Atletsizim şubesi başkanı Metin beye 15 km yi bitirip bitiremeyeceğimi sorduğumda  3 saat bitinceye kadar bizi finishte bekleyeceklerini, ama zaten en kötü 2 saati civarı bir süre bitirebileceğimizi söyledi. Üstüne yarış öncesi son motivasyon olarak  Kaan Göker ile birlikte  "Eye of The Tiger"ı dinledik.

Hava soğuk ve hafif yağışlıydı ama kuvvetli bir rüzgar olmaması havanın bize bir iyiliğiydi. 
En çok dikkatimi çeken neredeyse Türk katılımcıların yarısı kadar yabancı katılımcının da olmasıydı. Büyük bir bölümünün üzerindeki başka koşulara ait kıyafetlerden sırf bu koşu için 
geldikleri belli oluyordu. Sanırım biz pek  farkına varmasak da 2 kıtayı geçen bir koşuya 
katılmak eşsiz bir deneyimdi.  Tam bu sırada başlangıç anonsunda 58 farklı milletten  katılımcı olduğunu duyurdular. Dikkatimi en çok çıplak ayak ile koşmaya hazırlanan yabancı bir yarışmacı çekti.

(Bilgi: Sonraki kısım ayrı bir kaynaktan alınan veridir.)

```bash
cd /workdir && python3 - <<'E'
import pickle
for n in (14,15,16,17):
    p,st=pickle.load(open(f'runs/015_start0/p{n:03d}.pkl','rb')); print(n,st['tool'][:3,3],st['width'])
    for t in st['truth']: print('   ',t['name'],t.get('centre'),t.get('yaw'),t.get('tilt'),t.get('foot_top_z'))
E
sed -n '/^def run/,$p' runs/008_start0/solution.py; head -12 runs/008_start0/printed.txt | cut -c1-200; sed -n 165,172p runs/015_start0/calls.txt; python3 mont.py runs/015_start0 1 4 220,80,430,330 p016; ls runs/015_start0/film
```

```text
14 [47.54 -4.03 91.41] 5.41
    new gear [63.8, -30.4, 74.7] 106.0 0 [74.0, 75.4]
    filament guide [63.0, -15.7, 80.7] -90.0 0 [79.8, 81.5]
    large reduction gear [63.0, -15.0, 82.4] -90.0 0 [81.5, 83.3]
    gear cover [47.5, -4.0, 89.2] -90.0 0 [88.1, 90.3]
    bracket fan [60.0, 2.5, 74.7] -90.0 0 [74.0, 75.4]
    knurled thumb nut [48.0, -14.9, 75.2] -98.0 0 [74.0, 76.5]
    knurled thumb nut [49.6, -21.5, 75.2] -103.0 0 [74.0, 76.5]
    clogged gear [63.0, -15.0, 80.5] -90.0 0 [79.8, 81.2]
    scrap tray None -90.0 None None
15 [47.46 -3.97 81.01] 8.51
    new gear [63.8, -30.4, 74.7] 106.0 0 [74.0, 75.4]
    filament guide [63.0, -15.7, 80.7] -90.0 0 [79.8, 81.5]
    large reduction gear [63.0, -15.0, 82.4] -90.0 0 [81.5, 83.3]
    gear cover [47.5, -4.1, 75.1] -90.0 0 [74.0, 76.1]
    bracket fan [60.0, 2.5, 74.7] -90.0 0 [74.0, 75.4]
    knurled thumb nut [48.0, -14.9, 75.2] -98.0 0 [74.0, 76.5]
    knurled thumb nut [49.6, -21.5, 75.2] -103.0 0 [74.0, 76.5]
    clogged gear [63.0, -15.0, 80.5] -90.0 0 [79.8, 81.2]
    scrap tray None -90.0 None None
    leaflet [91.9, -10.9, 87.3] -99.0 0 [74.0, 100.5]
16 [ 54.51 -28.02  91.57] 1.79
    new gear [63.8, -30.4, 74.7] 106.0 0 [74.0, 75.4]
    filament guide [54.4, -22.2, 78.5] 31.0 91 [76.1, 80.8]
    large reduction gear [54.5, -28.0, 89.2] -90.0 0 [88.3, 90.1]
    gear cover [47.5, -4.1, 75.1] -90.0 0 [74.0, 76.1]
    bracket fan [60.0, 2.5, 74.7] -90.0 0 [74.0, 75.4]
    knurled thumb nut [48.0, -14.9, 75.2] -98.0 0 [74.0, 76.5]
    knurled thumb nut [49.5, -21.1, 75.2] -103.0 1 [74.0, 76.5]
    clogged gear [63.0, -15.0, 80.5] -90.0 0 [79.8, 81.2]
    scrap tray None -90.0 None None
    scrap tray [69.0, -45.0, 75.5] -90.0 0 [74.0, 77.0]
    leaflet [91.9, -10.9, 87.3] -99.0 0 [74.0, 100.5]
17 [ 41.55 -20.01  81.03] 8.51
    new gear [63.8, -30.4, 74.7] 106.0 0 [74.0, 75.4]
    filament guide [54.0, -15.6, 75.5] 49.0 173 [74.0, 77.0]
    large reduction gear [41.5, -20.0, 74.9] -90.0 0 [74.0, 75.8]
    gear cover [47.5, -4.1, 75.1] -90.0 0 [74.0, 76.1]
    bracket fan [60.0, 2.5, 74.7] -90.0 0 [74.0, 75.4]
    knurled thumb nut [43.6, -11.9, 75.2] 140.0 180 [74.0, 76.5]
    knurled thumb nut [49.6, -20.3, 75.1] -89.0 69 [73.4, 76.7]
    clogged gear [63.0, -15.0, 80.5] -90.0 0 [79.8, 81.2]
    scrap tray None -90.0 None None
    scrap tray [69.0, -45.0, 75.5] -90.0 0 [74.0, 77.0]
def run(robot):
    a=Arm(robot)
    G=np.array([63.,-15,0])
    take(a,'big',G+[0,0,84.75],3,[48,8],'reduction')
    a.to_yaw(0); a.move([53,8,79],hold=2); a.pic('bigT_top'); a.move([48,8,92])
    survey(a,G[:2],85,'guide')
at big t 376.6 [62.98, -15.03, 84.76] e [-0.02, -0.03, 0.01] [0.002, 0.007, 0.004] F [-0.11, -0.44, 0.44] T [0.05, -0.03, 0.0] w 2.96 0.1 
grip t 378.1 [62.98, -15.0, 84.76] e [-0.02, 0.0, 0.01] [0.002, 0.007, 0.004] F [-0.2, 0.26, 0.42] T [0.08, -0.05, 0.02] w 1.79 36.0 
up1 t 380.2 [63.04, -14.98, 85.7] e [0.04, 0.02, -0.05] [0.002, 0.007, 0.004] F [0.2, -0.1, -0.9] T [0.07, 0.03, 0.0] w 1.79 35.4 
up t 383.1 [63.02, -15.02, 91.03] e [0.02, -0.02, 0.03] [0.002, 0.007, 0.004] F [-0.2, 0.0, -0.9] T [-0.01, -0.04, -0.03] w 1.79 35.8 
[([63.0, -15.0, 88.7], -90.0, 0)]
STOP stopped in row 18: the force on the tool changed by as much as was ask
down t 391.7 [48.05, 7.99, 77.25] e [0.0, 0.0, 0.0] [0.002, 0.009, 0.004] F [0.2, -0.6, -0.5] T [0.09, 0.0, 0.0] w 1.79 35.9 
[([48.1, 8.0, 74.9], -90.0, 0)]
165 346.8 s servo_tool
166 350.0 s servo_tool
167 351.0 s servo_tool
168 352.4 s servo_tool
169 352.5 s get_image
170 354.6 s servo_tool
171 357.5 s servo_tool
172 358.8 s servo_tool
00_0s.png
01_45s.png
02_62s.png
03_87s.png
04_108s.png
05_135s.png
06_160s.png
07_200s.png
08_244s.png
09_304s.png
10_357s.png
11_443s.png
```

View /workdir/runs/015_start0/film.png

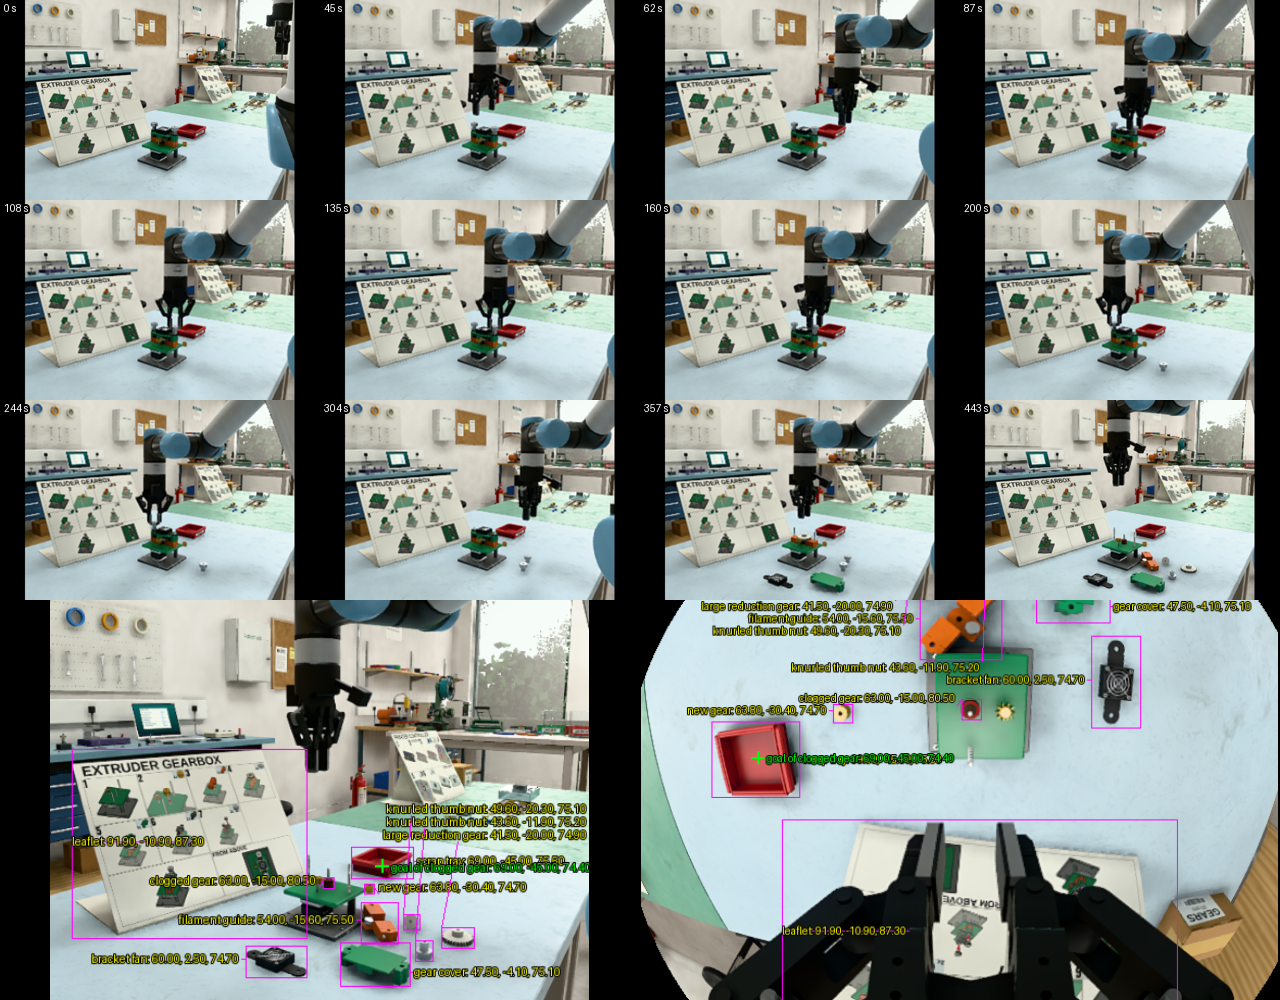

Vee yarışa Yapı Kredi Spor Kulübü adına yaklaşık 30-35 sporcu olarak başladık.
Boğaziçi köprüsünü Kaan Göker, Can Özyurt, Birben Memik, Betül Özata, Hakan Yaşdal’dan oluşan  6 lı bir grup olarak manzaranın tadını çıkartarak ve bol bol resim çektirerek jogging temposunda geçtik. Manzara gerçekten güzeldi. Keşke köprünün yan bölümleri yürüyüşe açık olsa diye düşünmeden edemedim.Sıkışık trafikte köprüde beliren simit ve su satıcıları ise yine yerlerini almışlardı.
Beşiktaş'a doğru inerken Yüzme takımı kaptanı Hakan Yaşdal antrenmanlı olması nedeniyle gruptan kopmaya başlayınca bende onun peşine takıldım. Amacım nefesi iyi olan Hakan Yaşdal
 ile birlikte koşarak yürüyeceğimi düşündüğüm ilerideki bölümler için zaman kazanmaktı.

7,5 Km yi 55 dakikada geçince yarışı 2 saat civarı bitireceğime inanmaya başladım. Fındıklı 
önündeki 8 Km bitişi çok çekici gözüküyordu. Bir ses bana “Yarışı burada bitir Tophanede 
sıcak bir çay ve nargile iç” dese de bana bağış yapanların ve adımlarımın "koş" sesini dinlemeyi 
tercih ettim. Galata köprüsünü geçip Eminönü’ne  gelince balık ekmek kokuları bana her zaman olduğunda daha güzel geldi.

10Km yi biraz geçince sanırım suyu fazla hızlı içtiğimden dalağım şişer gibi oldu Hakan'a “beni bırak sen koş ben yürüyeceğim” dedim. O ise sen yürürsen ben de yürürüm dedi ve koşmaya devam ettik. Yanımızda bebek arabası içinde 1 yaşında bebeği ile koşan yarışmacı ve 60 yaşlarında olmasına rağmen benim önümde koşan veteran Rüzgar İsmail amcayı görmek bana gereken motivasyonu verdi.

Gülhane parkından geçip Sultanahmet meydanında biten yokuş yukarı son 1 km de ise hisselerim çok karışıktı; Bir yandan aldığım nefes adeta yetmiyor, bacaklarım ve dizlerim isyan edip ağrıyor "Son 1 km artık yürüyebilirsin yarışı bitireceğin belli” diyordu. 
Beynim ise " 14 km yi koşarak geldin yarışı koşarak bitirmelisin" diyordu.Yarış başlamadan
dinlediğim Eye of the Tiger dan esinlenerek Rocky'nin " Acı yok, acı yok" ve "acı yoksa, 
kazanmakta yok" sözleri aklıma geldi ve beynim vücuduma galip geldi.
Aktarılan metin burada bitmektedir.